“Canadian Companies Increasingly Look Beyond U.S. – Trade Partners are 30 Per Cent More Diversified than 10 Years Ago” CIBC World Markets Report

Oct 3, 2011 | Corporate Member News

Exports to U.S. expected to drop to 60 per cent of Canadian trade by end of the decade

Canadian companies are lessening their dependence on the U.S. as a trade partner with exports now 30 per cent more diversified than a decade ago, finds a new economic report from CIBC World Markets.

“The main catalyst here is the surge in exports to emerging markets and the significant decline in exports to the U.S., which are currently back to the pre-NAFTA levels,” says CIBC Deputy Chief Economist Benjamin Tal. “At this rate, the U.S. share of total exports will fall to 60 per cent by the end of the decade, with emerging markets picking up nearly 90 per cent of the gain.”

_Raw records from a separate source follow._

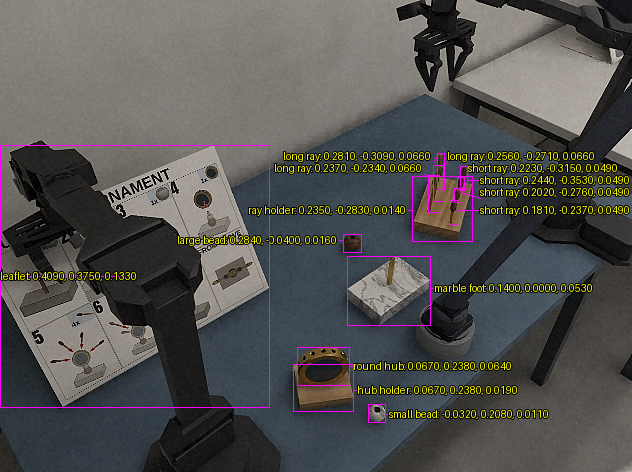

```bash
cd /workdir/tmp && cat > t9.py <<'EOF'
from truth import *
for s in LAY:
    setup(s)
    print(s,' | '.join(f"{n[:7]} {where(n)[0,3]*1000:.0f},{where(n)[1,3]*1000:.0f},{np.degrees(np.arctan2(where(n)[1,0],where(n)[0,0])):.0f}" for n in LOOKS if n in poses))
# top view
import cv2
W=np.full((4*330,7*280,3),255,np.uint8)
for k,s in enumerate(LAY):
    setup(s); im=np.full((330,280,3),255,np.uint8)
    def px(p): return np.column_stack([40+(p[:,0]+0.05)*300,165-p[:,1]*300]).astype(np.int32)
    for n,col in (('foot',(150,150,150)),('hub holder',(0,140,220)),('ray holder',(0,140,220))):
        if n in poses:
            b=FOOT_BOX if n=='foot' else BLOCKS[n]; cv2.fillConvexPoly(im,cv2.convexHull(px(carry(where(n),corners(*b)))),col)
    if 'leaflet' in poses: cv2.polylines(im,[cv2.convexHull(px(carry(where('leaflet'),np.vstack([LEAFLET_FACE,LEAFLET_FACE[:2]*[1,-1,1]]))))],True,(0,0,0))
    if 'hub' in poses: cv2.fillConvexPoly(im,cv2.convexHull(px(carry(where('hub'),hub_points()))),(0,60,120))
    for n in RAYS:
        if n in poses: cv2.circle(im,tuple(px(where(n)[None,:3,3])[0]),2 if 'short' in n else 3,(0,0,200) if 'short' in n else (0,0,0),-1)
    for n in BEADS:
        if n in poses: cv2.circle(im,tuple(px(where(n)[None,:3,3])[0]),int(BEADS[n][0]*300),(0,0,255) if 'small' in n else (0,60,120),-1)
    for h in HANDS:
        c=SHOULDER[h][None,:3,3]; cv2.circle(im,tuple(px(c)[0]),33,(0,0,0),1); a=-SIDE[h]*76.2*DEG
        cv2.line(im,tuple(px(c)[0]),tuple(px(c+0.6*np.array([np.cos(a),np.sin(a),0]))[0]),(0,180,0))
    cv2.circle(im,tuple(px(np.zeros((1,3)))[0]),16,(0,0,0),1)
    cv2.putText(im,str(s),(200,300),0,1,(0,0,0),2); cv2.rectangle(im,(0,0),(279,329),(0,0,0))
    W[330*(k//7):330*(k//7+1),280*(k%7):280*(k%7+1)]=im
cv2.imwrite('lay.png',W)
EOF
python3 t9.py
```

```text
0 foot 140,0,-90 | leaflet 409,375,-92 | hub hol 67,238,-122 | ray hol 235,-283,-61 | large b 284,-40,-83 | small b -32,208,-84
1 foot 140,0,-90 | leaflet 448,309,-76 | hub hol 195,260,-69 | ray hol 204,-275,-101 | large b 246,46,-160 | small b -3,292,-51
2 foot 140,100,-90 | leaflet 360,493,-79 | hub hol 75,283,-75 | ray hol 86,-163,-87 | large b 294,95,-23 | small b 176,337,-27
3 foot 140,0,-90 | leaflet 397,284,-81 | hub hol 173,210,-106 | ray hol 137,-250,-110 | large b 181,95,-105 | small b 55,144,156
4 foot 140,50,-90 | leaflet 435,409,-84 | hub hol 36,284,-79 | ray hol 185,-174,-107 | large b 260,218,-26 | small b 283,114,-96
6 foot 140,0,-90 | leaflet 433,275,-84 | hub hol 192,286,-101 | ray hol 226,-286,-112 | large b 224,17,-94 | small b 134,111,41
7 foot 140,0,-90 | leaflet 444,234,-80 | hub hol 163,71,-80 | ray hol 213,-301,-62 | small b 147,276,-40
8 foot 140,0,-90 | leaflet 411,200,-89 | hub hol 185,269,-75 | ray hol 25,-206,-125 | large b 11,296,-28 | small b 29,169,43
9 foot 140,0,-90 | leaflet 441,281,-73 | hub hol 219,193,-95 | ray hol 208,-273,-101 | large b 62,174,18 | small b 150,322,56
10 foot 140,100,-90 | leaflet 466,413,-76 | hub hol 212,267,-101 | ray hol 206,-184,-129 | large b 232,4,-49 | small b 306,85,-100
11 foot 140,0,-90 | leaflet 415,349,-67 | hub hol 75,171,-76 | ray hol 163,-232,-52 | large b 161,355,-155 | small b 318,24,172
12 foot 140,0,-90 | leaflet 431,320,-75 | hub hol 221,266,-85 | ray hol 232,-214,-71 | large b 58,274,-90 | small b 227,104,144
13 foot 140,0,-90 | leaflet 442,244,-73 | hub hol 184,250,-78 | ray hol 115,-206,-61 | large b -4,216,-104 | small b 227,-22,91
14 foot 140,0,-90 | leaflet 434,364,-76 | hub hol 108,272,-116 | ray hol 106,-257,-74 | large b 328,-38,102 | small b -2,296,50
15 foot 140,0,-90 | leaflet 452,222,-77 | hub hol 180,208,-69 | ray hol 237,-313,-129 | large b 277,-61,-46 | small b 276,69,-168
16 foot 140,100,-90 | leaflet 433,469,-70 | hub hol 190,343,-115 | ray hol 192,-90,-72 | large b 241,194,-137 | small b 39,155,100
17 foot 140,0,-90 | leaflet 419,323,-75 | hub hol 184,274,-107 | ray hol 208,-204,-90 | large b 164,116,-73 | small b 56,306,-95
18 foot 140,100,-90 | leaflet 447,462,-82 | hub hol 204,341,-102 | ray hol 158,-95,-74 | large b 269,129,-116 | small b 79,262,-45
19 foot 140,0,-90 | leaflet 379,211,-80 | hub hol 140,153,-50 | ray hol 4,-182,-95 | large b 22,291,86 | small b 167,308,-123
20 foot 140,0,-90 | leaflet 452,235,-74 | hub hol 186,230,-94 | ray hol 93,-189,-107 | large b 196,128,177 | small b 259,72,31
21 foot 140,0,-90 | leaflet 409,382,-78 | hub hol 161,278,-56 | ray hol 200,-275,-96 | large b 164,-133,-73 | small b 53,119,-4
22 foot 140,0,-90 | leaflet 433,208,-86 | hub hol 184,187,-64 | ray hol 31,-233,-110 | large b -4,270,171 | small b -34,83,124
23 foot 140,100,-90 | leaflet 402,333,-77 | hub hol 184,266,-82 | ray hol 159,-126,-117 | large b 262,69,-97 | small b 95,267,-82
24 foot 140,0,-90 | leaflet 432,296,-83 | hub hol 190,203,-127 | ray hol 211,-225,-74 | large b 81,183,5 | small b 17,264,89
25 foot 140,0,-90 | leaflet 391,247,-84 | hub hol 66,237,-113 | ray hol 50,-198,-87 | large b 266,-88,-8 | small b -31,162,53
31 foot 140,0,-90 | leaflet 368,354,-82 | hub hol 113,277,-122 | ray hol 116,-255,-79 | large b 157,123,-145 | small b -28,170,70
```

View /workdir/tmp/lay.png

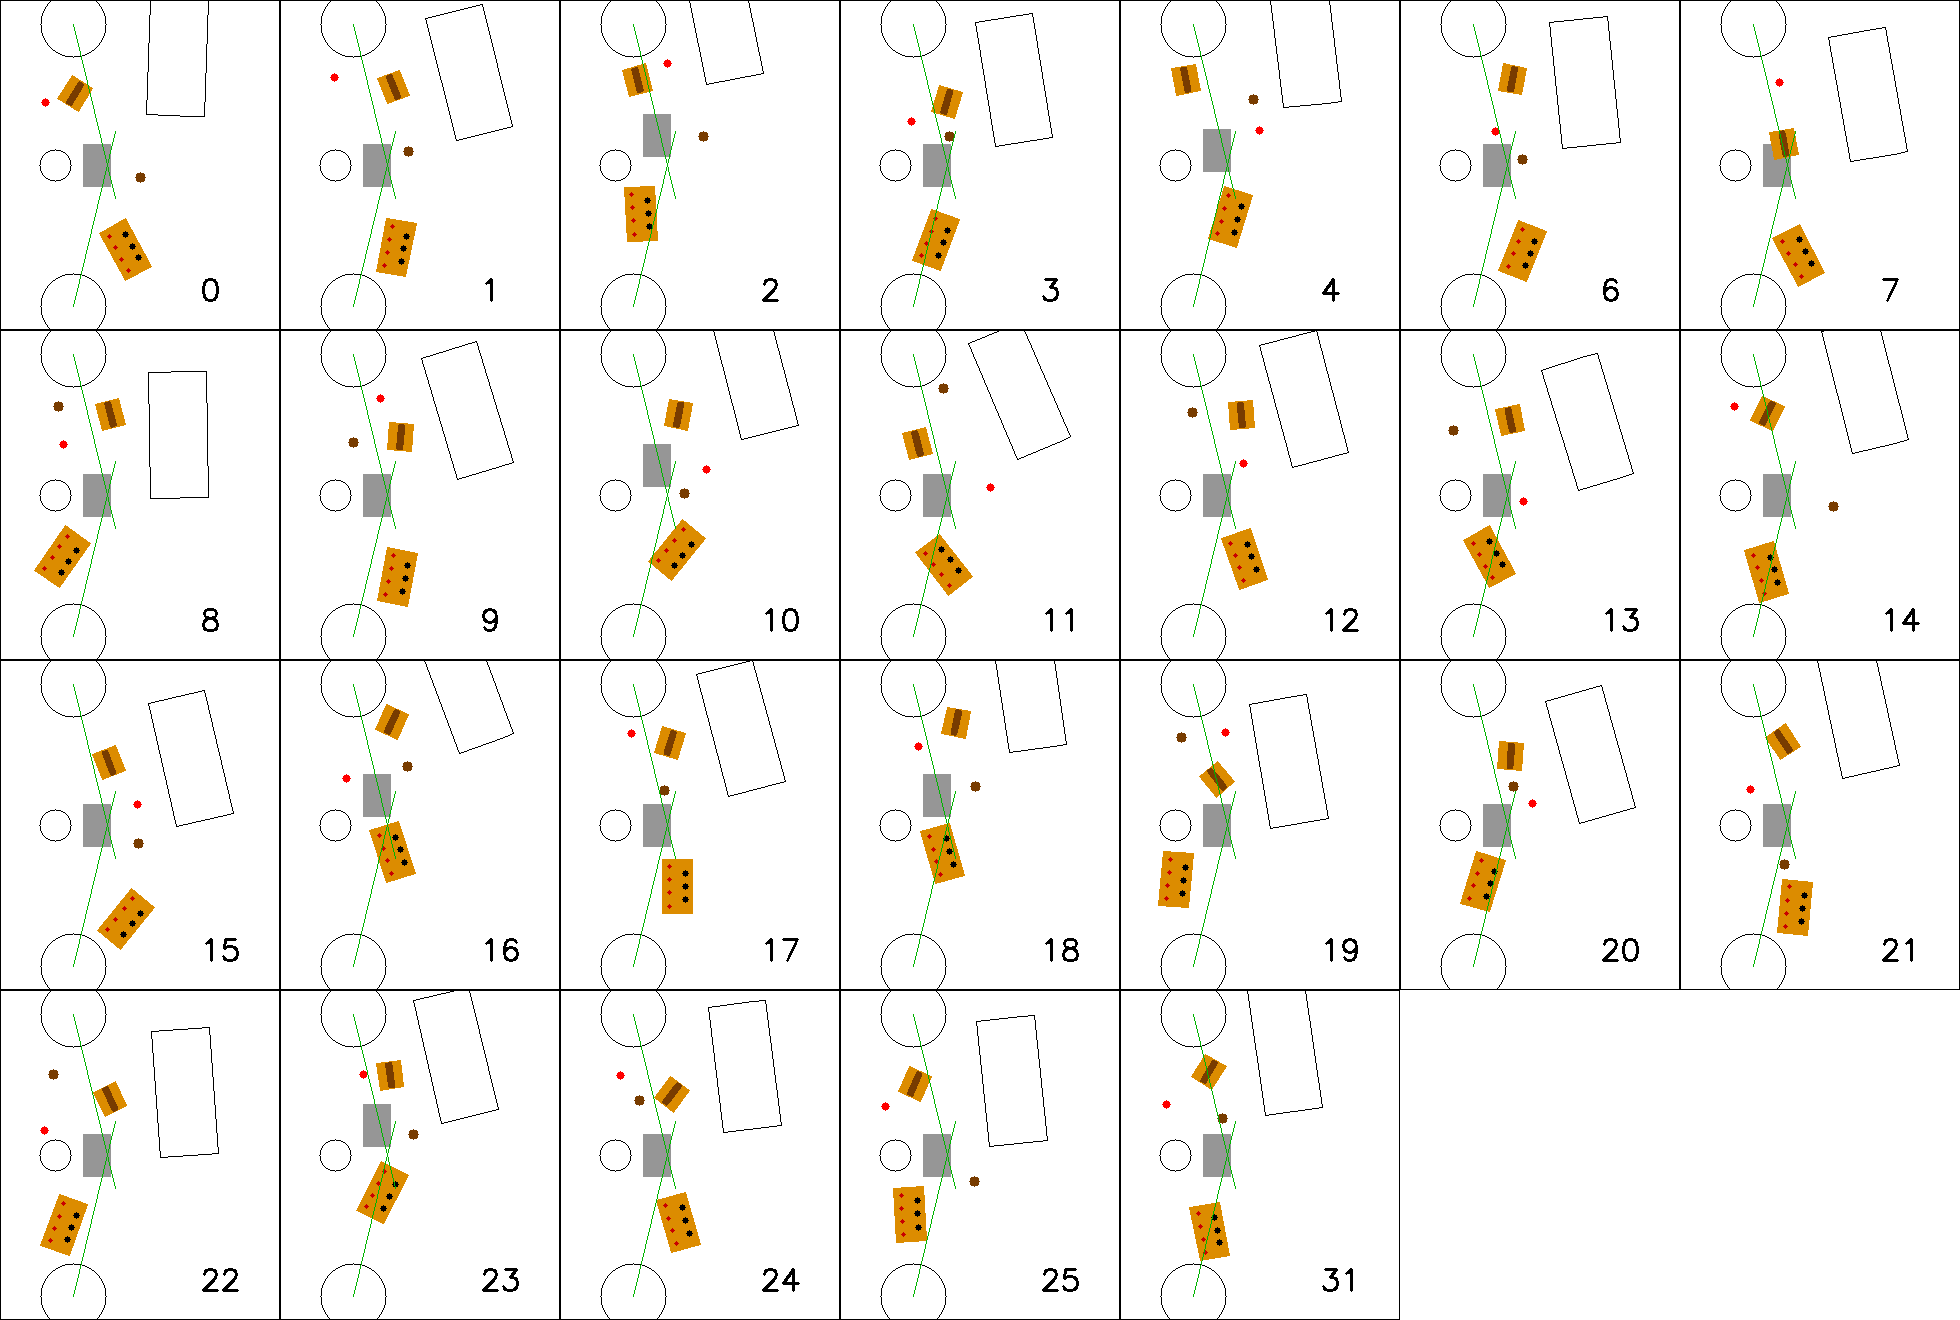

The report notes that Canadian companies are taking advantage of historically low interest rates to finance investments – some of which is being directed towards expanding export opportunities.

“Growth in business investment outperformed growth in exports to the U.S. for 30 out of the past 36 quarters—by far the longest duration of outperformance on record,” adds Mr. Tal. “And while real exports to the U.S. hardly changed over the past decade, business investment managed to grow by an average annual rate of more than four per cent—again a record performance gap.”

He doesn’t put much stock in the fact that a strong Canadian dollar is the reason for this surge in capital expenditures. He found that real imports of machinery and equipment are rising today at roughly the same rate as they did when the loonie was much weaker.

Mr. Tal notes that while targeting increased export markets requires extra investment, it also means an improved bottom line. Academic research on the link between export diversification and corporate profits show that the relationship is highly non-linear. Both extremes (too high or too low levels of diversification) act as a negative for profits with the main improvement seen in the move from the low to medium level of diversification.

“With exports to the U.S. still accounting for a sizeable 75 per cent of total exports, it is clear that Canada is currently in the optimal stage of its diversification process, with any increase in diversification adding notably to the bottom line,” he says. “Already, exports to the U.S. as a share of Canadian corporate sales are hovering around their lowest rate since the early 1990s—implying a notable reduction in the sensitivity of corporate profits to exports to the U.S. This sensitivity will continue to decline as Canadian exporters increase their exposure to alternative markets.”

Diversification comes in two ways – increasing the markets we trade with and increasing the products we sell. On the surface it appears while we’ve made progress on the market front, we’ve lagged behind in terms of the range of goods exported.

“The surge in the share of energy exports (in terms of both volume and value) has resulted in a 10 point reduction in the diversification measure of Canadian exports by product,” notes Mr. Tal.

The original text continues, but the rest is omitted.